I have been reading 'Edible Forest Gardens' by David Jacke, and I have decided that a simple rotating mosaic with a milk goats is the long-term way for me to go. I would break the plot up into sections smaller than an acre, and timber them.

This year I would timber a southern acre, then I would build fence posts and a goat house for that section, and let the land grow up into scrub. In the spring I would get some goats to roll through and clear the acre, and I'm hoping that two goats could subsist on an acre of dense scrub alone, without me buying supplemental feed. I have a permanent liquidity problem. Late fall I would plant seeds for fruit trees, a thorny hedge, and lots of ground cover for goat forage.

The following winter I would timber the next acre, put in fence posts and move the goats into it. I would build a new house for them and gussy up the previous goat house for my own needs. That way I am living in the garden and the goats are clearing the next patch. I have opened up the canopy for the fruit trees that are growing up in the garden, and for the scrub that is growing in the next patch.

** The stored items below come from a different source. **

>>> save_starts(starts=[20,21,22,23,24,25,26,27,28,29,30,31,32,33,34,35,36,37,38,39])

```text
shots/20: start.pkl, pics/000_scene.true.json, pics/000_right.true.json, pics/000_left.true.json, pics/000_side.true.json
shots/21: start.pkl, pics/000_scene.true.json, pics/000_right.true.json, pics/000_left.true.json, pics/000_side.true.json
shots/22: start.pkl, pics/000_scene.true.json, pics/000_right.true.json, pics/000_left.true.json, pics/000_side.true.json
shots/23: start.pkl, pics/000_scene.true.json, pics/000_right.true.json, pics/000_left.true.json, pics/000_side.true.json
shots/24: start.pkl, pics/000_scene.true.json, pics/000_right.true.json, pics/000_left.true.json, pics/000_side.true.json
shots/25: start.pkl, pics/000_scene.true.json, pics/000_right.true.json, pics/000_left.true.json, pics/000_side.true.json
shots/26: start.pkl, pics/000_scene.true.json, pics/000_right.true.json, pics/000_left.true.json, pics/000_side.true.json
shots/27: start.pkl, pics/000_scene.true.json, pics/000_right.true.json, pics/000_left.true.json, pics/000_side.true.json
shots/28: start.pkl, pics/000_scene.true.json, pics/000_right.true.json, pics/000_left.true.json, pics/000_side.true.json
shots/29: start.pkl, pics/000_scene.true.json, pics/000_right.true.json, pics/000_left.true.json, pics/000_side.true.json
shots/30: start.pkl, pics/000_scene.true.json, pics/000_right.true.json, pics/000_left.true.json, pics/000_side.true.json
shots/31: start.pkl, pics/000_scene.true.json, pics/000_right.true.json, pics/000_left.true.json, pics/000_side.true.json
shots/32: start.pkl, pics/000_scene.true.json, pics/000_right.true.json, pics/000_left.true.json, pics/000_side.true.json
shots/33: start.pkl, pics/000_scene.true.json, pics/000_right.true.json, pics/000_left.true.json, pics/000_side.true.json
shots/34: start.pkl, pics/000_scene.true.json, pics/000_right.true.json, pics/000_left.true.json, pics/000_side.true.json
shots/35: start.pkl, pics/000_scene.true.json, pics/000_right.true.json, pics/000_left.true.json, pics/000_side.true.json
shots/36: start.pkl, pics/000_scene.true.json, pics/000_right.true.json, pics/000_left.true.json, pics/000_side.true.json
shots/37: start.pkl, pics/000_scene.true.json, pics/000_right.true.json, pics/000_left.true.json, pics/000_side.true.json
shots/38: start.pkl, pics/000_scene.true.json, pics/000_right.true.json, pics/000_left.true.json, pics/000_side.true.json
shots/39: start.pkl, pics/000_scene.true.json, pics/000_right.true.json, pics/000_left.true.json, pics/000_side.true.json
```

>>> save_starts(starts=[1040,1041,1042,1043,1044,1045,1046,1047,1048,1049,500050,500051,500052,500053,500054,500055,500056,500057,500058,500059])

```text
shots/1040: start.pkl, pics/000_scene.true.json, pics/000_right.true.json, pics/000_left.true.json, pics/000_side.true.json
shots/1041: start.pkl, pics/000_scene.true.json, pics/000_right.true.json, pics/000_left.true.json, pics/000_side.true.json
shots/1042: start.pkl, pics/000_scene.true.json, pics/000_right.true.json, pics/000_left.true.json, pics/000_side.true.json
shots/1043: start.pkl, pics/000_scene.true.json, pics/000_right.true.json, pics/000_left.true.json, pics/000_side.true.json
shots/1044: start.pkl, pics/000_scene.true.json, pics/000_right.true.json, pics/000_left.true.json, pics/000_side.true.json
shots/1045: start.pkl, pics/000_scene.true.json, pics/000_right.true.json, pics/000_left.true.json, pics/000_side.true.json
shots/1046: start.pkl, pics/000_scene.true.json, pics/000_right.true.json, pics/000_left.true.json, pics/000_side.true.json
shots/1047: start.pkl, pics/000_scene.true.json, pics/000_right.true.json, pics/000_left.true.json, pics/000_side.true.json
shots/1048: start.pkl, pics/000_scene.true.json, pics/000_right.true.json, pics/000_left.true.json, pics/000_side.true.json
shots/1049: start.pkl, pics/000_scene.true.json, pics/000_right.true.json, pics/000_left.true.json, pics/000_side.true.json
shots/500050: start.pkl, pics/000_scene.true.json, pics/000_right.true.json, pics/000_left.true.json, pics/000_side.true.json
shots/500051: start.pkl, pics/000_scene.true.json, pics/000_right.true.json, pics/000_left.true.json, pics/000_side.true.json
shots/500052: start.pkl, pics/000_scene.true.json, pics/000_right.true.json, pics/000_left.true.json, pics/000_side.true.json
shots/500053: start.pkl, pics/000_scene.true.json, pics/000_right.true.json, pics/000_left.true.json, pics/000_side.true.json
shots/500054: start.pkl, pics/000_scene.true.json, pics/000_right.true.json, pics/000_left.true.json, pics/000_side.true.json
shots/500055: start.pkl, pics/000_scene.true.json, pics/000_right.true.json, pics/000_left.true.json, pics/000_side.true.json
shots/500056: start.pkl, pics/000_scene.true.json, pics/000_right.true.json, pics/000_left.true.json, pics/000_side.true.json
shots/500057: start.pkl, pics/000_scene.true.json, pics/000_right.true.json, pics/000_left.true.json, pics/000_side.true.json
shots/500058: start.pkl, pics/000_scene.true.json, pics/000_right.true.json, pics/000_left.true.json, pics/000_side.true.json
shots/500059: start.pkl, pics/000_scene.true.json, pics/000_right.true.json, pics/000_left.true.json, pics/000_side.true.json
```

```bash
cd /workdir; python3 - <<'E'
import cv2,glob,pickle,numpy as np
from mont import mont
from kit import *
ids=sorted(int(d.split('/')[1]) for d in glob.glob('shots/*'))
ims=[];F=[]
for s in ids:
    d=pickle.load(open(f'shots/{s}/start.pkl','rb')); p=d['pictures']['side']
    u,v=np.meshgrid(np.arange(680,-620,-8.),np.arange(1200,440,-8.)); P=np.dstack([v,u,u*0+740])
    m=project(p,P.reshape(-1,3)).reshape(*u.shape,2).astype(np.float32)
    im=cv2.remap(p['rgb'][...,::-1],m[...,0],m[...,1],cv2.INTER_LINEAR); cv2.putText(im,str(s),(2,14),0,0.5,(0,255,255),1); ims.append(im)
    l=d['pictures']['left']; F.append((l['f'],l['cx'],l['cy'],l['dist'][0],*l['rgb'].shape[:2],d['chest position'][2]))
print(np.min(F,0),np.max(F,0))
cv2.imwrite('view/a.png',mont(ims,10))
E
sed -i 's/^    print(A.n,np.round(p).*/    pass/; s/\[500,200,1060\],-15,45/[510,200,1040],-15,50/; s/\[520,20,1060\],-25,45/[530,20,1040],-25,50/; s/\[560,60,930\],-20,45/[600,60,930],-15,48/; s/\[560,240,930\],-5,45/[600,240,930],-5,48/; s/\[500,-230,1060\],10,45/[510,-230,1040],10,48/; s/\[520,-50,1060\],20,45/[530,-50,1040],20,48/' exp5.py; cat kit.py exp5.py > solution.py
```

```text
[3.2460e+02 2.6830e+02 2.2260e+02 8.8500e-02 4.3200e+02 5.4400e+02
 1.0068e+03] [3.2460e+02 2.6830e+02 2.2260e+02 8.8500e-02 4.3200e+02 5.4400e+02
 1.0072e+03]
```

Each year the goats are eating scrub in a patch that I timbered the year before, the patch that they ate up last year has been mowed and manured by them and it is in the young stage of a forest garden. The next patch has been timbered and the infrastructure is going in for the goats.

Want to see some pictures?




The Web soil survey puts me in a non-irrigated capability class of 3, 4, 6, and 7. Strange, though, the lushest bottom land, near the seasonal creek, is rated a 7 while the compacted ridge land, with red clay an inch below the surface, is rated a 3. Even the near-barren rock mound is rated a 3. I wonder if those soil surveys are really relevant to permies.

QUESTIONS: can the goats get by with just scrub, and very minimal supplementation? I have seen goats eat pine needles, I wonder if there are any evergreen forages I could have ready for them.

How many goats, and how many years apart should the patches be? Ideally, when this system is at a mature stage, I would have woody orchard, field, and thicket in the process of growing up toward a mature food forest. There would be aisles for the goats, with thorny barriers, throughout to make sure light can cut through to the fruit trees. ..... naturally if I did the patches one year apart they would all rach maturity at around the same time.

How many goats can live on a scrubby acre, with minimal supplementation?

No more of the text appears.